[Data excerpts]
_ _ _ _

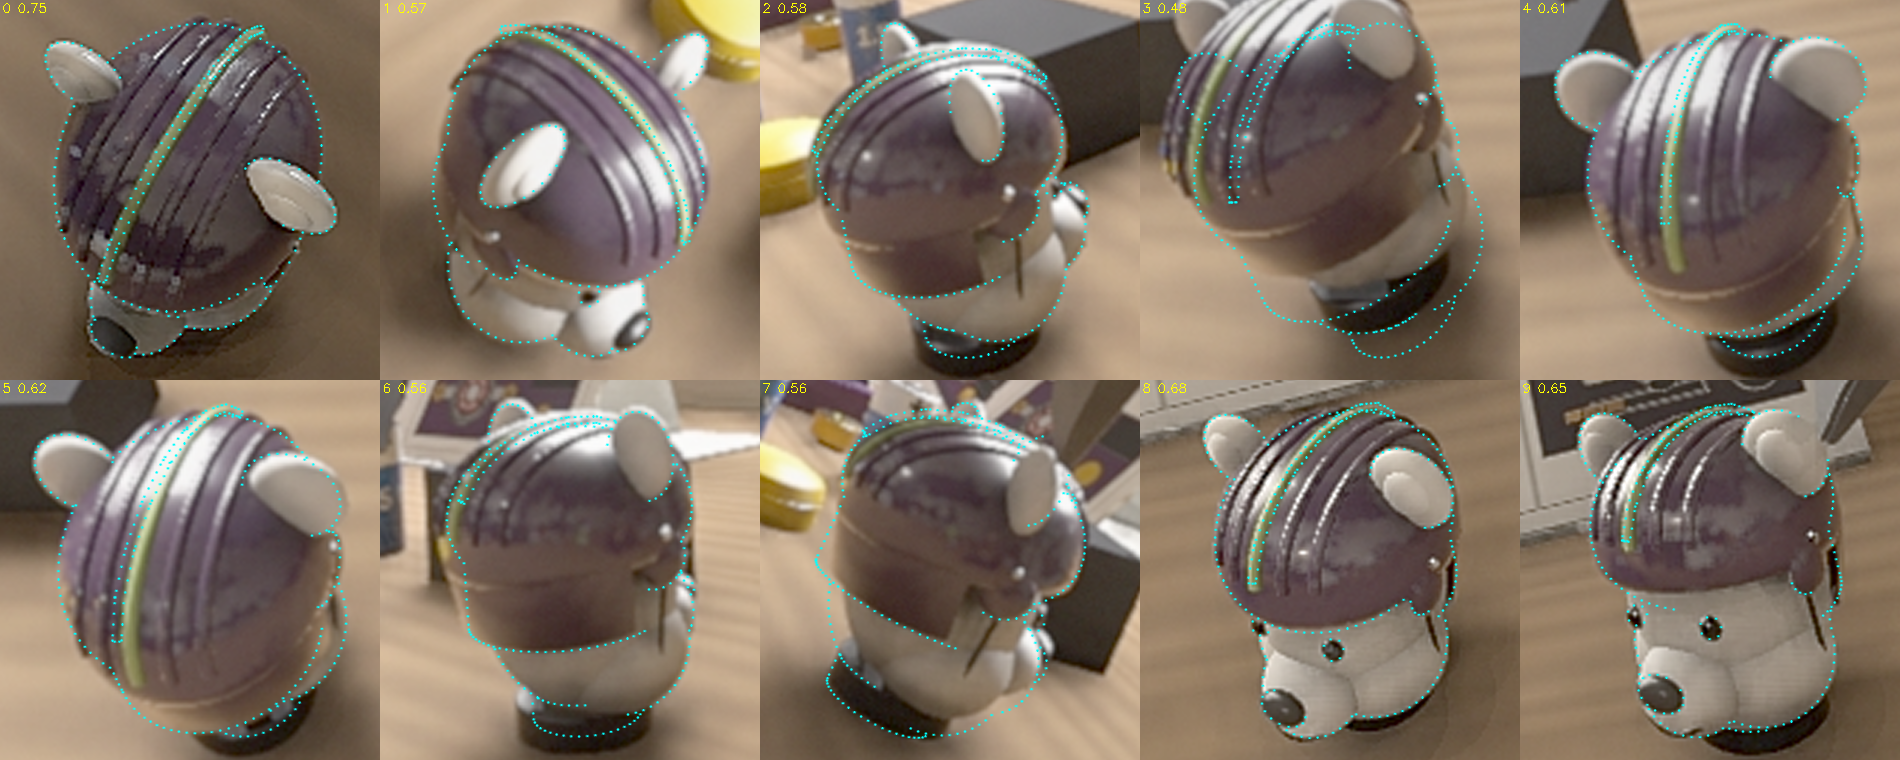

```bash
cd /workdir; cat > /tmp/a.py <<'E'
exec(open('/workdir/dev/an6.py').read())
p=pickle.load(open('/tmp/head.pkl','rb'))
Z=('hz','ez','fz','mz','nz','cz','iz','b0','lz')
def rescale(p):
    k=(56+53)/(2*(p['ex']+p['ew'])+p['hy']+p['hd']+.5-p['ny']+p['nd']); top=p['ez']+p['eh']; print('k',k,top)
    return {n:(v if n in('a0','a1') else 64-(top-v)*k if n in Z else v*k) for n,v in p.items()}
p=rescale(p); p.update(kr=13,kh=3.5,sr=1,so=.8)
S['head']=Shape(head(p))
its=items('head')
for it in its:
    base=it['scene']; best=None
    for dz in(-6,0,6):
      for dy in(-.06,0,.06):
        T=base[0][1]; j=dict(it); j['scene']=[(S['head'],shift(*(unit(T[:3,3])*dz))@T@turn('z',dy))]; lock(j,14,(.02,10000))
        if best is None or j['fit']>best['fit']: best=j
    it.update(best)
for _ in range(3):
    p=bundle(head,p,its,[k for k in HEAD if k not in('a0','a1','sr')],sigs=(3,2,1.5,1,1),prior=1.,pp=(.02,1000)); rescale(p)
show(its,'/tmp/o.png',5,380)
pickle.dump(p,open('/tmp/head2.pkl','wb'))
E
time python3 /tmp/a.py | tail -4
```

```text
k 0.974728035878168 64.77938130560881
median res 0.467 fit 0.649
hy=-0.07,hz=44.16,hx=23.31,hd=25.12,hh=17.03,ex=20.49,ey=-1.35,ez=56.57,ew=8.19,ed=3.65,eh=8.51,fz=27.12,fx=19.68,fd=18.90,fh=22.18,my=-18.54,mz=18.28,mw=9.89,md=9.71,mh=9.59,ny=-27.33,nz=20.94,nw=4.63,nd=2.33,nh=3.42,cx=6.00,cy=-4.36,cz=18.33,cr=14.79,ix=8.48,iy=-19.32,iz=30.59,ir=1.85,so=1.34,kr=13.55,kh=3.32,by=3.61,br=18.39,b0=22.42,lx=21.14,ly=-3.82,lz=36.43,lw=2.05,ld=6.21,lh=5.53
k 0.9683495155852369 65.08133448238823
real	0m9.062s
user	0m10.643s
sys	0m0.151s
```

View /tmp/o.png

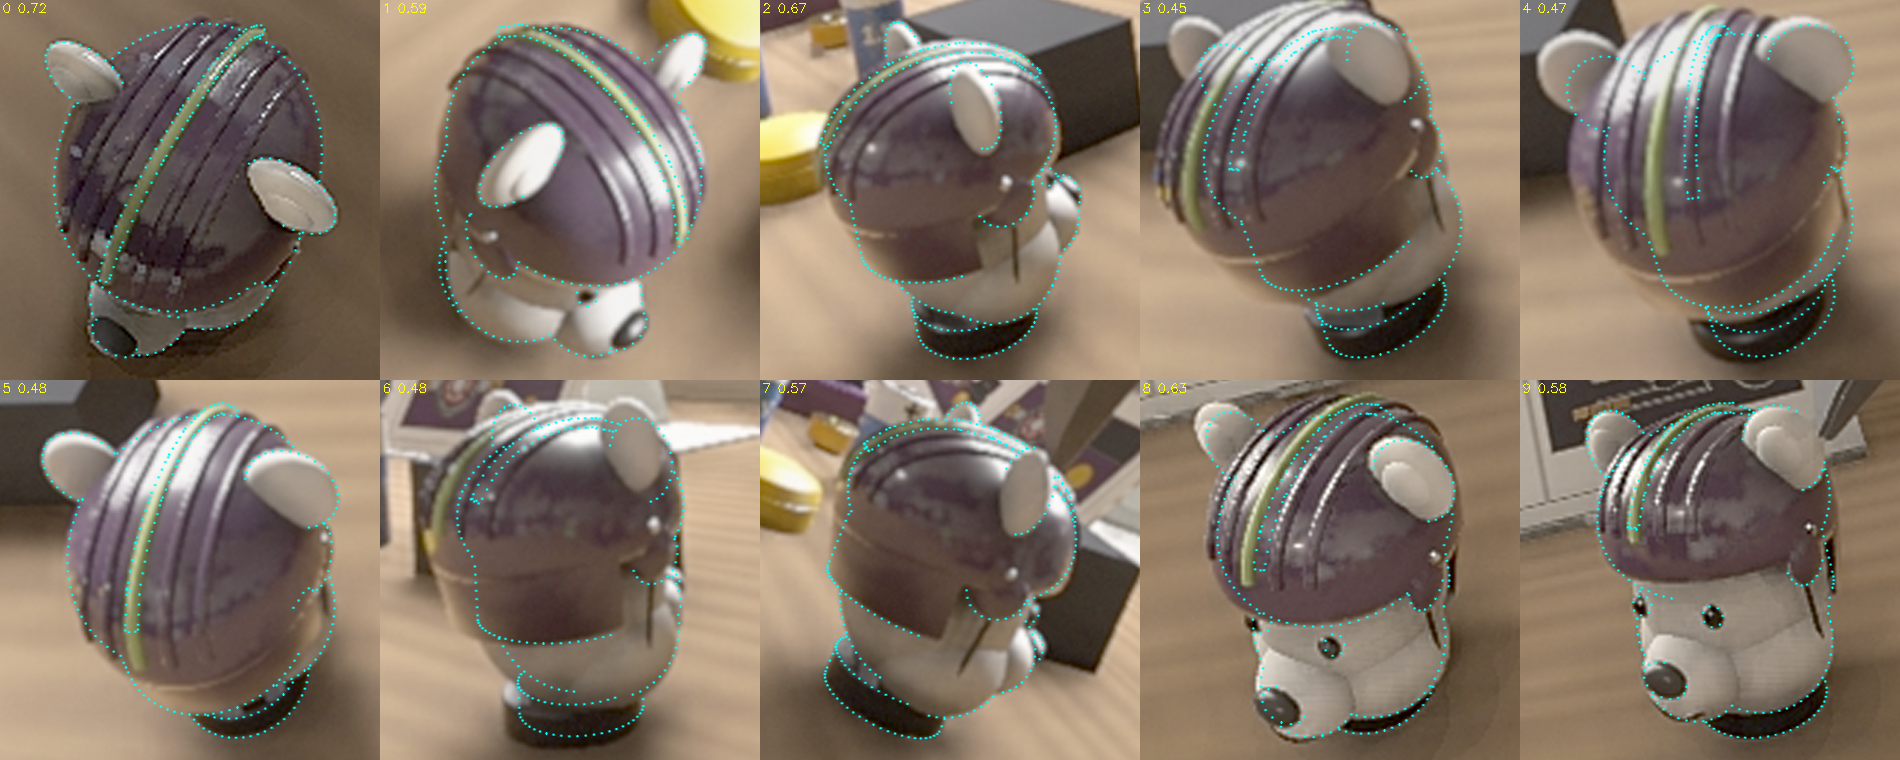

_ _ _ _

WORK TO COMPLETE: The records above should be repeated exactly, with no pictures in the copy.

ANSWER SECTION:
```bash
cd /workdir; cat > /tmp/a.py <<'E'
exec(open('/workdir/dev/an6.py').read())
p=pickle.load(open('/tmp/head.pkl','rb'))
Z=('hz','ez','fz','mz','nz','cz','iz','b0','lz')
def rescale(p):
    k=(56+53)/(2*(p['ex']+p['ew'])+p['hy']+p['hd']+.5-p['ny']+p['nd']); top=p['ez']+p['eh']; print('k',k,top)
    return {n:(v if n in('a0','a1') else 64-(top-v)*k if n in Z else v*k) for n,v in p.items()}
p=rescale(p); p.update(kr=13,kh=3.5,sr=1,so=.8)
S['head']=Shape(head(p))
its=items('head')
for it in its:
    base=it['scene']; best=None
    for dz in(-6,0,6):
      for dy in(-.06,0,.06):
        T=base[0][1]; j=dict(it); j['scene']=[(S['head'],shift(*(unit(T[:3,3])*dz))@T@turn('z',dy))]; lock(j,14,(.02,10000))
        if best is None or j['fit']>best['fit']: best=j
    it.update(best)
for _ in range(3):
    p=bundle(head,p,its,[k for k in HEAD if k not in('a0','a1','sr')],sigs=(3,2,1.5,1,1),prior=1.,pp=(.02,1000)); rescale(p)
show(its,'/tmp/o.png',5,380)
pickle.dump(p,open('/tmp/head2.pkl','wb'))
E
time python3 /tmp/a.py | tail -4
```

```text
k 0.974728035878168 64.77938130560881
median res 0.467 fit 0.649
hy=-0.07,hz=44.16,hx=23.31,hd=25.12,hh=17.03,ex=20.49,ey=-1.35,ez=56.57,ew=8.19,ed=3.65,eh=8.51,fz=27.12,fx=19.68,fd=18.90,fh=22.18,my=-18.54,mz=18.28,mw=9.89,md=9.71,mh=9.59,ny=-27.33,nz=20.94,nw=4.63,nd=2.33,nh=3.42,cx=6.00,cy=-4.36,cz=18.33,cr=14.79,ix=8.48,iy=-19.32,iz=30.59,ir=1.85,so=1.34,kr=13.55,kh=3.32,by=3.61,br=18.39,b0=22.42,lx=21.14,ly=-3.82,lz=36.43,lw=2.05,ld=6.21,lh=5.53
k 0.9683495155852369 65.08133448238823
real	0m9.062s
user	0m10.643s
sys	0m0.151s
```

View /tmp/o.png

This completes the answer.